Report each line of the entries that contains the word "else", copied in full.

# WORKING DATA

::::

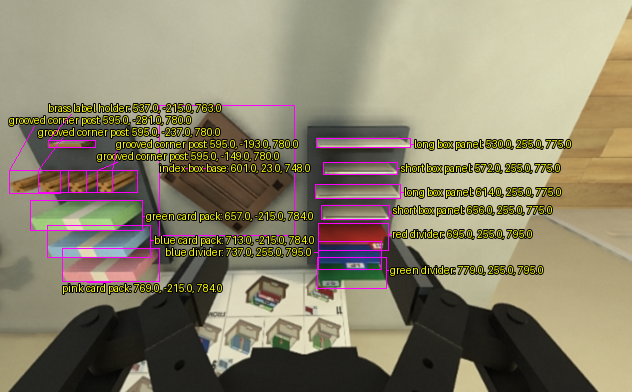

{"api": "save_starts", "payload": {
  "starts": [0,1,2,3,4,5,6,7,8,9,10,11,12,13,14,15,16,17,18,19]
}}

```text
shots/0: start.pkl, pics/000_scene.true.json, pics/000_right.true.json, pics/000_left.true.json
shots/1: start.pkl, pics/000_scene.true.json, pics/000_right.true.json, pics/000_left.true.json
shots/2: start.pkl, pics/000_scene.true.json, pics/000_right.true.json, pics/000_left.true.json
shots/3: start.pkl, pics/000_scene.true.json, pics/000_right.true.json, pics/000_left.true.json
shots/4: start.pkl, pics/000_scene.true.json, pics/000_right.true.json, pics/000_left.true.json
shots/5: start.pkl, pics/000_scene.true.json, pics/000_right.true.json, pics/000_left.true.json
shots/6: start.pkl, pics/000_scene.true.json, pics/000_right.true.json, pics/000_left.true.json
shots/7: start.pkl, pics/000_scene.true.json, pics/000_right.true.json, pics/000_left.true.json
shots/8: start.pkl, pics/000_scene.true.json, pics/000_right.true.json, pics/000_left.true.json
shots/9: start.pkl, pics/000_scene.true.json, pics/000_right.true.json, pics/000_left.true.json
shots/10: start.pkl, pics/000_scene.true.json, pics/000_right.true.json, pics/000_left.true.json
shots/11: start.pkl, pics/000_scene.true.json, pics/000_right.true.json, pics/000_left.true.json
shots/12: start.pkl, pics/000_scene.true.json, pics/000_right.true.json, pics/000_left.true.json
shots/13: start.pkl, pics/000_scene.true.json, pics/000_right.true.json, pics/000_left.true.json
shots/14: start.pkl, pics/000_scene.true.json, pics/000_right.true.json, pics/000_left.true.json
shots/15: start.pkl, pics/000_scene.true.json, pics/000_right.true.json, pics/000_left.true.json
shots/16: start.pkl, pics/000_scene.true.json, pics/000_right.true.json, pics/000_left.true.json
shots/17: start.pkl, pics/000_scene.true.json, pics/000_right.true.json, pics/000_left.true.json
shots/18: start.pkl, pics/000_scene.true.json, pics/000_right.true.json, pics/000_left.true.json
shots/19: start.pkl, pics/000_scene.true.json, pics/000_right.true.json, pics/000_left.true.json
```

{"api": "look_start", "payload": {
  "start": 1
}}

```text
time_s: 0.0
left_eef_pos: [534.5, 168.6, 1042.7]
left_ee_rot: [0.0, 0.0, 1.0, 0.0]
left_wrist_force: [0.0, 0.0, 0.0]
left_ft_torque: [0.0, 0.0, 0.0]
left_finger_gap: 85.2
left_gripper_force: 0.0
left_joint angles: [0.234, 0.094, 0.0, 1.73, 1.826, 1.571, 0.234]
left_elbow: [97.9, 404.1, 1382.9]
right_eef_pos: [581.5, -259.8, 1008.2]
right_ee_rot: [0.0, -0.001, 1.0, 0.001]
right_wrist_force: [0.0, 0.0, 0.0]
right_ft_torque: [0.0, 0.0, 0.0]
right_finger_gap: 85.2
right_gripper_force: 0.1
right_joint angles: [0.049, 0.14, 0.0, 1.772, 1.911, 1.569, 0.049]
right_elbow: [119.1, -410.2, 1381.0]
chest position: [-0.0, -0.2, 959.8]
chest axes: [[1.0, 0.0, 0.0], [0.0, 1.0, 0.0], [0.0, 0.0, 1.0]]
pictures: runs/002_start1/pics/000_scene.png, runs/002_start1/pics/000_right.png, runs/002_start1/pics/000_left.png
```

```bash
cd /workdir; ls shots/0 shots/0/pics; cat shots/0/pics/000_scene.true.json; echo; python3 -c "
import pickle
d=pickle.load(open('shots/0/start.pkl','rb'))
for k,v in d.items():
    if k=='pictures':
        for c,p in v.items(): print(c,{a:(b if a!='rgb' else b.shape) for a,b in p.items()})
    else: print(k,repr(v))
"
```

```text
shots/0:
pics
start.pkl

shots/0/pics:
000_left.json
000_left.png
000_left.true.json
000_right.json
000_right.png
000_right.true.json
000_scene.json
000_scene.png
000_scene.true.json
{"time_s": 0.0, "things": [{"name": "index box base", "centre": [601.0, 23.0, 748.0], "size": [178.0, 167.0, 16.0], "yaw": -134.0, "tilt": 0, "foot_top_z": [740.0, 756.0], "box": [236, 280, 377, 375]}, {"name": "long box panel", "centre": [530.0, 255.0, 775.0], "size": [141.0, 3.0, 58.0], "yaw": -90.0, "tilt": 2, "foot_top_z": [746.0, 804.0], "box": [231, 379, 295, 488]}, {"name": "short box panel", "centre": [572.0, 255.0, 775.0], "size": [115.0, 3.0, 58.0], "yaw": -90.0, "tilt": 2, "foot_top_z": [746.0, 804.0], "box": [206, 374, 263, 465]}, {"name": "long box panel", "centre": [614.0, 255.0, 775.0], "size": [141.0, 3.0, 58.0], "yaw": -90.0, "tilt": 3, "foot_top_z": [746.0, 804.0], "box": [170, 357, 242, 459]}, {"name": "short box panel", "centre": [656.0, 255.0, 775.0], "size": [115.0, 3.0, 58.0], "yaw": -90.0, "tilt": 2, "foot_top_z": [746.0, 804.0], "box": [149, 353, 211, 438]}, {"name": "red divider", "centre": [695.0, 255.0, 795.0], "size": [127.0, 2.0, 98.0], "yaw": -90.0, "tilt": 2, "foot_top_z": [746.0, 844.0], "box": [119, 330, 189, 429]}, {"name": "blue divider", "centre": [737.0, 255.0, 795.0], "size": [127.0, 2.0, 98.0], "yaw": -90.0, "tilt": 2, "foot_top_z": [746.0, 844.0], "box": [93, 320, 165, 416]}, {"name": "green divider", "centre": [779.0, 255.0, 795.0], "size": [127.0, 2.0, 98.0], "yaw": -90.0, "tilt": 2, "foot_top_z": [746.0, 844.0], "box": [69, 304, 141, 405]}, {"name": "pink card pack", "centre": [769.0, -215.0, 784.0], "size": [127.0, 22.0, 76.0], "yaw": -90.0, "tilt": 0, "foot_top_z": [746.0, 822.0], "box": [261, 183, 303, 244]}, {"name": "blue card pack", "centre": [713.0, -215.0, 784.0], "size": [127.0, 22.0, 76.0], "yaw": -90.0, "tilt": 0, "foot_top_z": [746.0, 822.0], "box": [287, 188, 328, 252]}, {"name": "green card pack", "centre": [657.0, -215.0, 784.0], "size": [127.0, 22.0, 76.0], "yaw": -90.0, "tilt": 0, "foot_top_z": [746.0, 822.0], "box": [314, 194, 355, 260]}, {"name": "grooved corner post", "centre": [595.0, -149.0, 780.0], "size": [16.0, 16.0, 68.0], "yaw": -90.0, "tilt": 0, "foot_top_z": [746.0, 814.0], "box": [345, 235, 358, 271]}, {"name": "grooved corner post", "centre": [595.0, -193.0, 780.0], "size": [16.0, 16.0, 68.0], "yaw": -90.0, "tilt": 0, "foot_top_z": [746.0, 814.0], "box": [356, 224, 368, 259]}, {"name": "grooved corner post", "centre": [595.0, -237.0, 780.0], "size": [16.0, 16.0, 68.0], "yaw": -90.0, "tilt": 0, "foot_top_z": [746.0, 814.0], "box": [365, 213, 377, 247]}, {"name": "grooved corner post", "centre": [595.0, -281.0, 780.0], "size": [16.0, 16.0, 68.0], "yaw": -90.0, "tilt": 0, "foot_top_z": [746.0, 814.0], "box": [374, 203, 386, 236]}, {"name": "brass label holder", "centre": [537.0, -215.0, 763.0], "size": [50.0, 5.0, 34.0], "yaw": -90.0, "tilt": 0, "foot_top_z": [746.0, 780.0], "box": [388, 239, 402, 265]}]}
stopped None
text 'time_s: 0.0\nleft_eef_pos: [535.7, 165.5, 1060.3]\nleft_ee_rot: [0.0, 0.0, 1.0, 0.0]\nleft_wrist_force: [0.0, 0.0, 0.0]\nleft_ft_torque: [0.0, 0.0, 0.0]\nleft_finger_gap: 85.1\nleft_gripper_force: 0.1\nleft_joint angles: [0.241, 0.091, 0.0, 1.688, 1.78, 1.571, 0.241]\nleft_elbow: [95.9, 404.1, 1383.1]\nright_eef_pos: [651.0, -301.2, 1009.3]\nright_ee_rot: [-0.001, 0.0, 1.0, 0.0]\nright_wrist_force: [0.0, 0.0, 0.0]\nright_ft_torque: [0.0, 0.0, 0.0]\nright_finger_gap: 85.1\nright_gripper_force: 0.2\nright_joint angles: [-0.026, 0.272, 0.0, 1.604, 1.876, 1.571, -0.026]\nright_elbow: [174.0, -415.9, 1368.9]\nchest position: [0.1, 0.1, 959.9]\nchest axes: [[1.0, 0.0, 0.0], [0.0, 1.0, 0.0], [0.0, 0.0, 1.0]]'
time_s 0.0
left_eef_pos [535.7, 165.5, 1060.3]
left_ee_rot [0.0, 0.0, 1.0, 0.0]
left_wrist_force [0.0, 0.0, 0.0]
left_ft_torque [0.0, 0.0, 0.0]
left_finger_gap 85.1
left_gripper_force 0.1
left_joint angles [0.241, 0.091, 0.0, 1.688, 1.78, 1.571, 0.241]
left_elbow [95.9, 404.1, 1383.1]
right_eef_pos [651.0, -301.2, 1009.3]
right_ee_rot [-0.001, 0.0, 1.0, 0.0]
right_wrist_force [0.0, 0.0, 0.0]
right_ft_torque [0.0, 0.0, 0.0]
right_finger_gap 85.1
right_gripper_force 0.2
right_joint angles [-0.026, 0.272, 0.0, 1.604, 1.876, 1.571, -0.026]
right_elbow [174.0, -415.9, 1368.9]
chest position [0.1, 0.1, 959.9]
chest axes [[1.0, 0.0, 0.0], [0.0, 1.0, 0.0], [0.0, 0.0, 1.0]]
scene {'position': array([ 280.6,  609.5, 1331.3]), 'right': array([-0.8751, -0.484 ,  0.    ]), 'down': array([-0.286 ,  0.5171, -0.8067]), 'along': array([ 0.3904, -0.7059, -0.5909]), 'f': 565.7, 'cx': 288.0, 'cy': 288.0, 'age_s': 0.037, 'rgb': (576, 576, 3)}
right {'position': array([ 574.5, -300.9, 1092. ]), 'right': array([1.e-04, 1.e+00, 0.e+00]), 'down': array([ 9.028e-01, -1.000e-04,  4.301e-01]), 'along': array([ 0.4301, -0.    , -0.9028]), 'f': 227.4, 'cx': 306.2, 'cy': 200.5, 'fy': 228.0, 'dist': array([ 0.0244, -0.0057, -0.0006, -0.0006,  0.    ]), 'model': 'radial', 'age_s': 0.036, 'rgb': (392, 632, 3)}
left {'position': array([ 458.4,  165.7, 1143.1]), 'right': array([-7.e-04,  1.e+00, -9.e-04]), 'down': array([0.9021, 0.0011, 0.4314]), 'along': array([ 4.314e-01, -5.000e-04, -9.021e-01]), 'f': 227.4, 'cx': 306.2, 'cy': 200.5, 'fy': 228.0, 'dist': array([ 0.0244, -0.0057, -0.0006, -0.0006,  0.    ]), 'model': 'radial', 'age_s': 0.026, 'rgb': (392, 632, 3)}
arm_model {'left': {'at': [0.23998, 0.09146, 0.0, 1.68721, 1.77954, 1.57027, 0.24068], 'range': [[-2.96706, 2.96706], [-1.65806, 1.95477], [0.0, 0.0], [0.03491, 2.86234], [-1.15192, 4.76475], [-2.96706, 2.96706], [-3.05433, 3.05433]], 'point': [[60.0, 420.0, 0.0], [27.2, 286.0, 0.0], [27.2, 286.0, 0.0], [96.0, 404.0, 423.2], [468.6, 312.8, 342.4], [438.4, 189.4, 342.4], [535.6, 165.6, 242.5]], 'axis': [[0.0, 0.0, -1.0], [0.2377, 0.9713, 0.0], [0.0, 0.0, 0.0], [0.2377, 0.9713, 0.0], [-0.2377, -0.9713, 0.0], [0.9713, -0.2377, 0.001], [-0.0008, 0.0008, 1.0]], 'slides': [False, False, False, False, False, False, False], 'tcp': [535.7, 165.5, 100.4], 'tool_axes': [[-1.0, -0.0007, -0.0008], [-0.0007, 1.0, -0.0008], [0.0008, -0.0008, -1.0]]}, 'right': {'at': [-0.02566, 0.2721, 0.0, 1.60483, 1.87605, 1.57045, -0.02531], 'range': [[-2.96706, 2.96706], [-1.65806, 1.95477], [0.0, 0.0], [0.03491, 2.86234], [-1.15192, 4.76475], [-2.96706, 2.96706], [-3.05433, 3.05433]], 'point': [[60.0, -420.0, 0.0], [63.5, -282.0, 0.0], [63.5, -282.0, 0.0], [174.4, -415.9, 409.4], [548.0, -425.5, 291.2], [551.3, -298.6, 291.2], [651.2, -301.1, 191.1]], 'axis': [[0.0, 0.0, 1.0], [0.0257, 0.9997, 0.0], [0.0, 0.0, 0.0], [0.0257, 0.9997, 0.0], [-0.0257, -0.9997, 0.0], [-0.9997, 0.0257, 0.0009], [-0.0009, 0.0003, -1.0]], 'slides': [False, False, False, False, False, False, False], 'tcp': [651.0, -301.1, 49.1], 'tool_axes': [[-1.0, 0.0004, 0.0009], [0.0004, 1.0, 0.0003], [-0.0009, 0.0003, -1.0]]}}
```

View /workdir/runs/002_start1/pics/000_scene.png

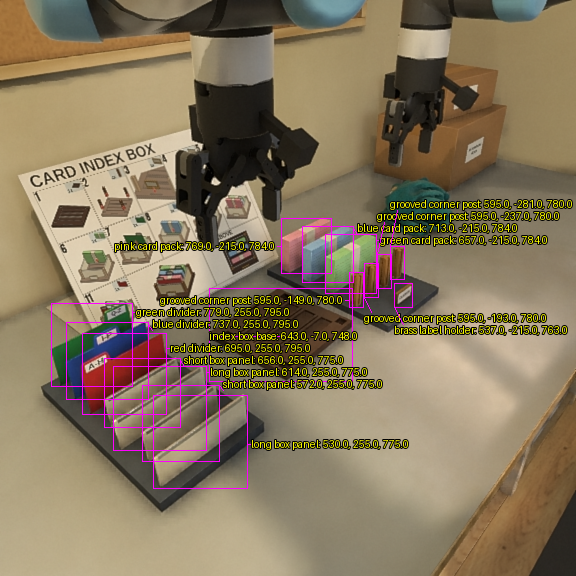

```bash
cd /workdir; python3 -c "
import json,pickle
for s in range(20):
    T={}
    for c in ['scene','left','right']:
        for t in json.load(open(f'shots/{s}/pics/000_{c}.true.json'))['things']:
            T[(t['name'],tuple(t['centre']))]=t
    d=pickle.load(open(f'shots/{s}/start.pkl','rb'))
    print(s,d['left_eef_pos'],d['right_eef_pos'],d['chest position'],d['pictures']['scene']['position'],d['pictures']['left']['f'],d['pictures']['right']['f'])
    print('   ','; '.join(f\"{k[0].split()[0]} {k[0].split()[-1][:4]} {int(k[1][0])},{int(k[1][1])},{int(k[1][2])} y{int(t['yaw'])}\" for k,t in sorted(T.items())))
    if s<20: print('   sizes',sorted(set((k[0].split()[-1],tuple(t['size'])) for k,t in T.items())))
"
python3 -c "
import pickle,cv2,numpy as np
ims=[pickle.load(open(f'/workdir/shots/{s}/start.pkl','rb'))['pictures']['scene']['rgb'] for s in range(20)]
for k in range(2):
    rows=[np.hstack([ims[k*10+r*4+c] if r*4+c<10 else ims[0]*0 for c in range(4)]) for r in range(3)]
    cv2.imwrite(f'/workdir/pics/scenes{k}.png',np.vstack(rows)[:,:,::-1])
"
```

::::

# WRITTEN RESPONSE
        for c,p in v.items(): print(c,{a:(b if a!='rgb' else b.shape) for a,b in p.items()})
    else: print(k,repr(v))
    rows=[np.hstack([ims[k*10+r*4+c] if r*4+c<10 else ims[0]*0 for c in range(4)]) for r in range(3)]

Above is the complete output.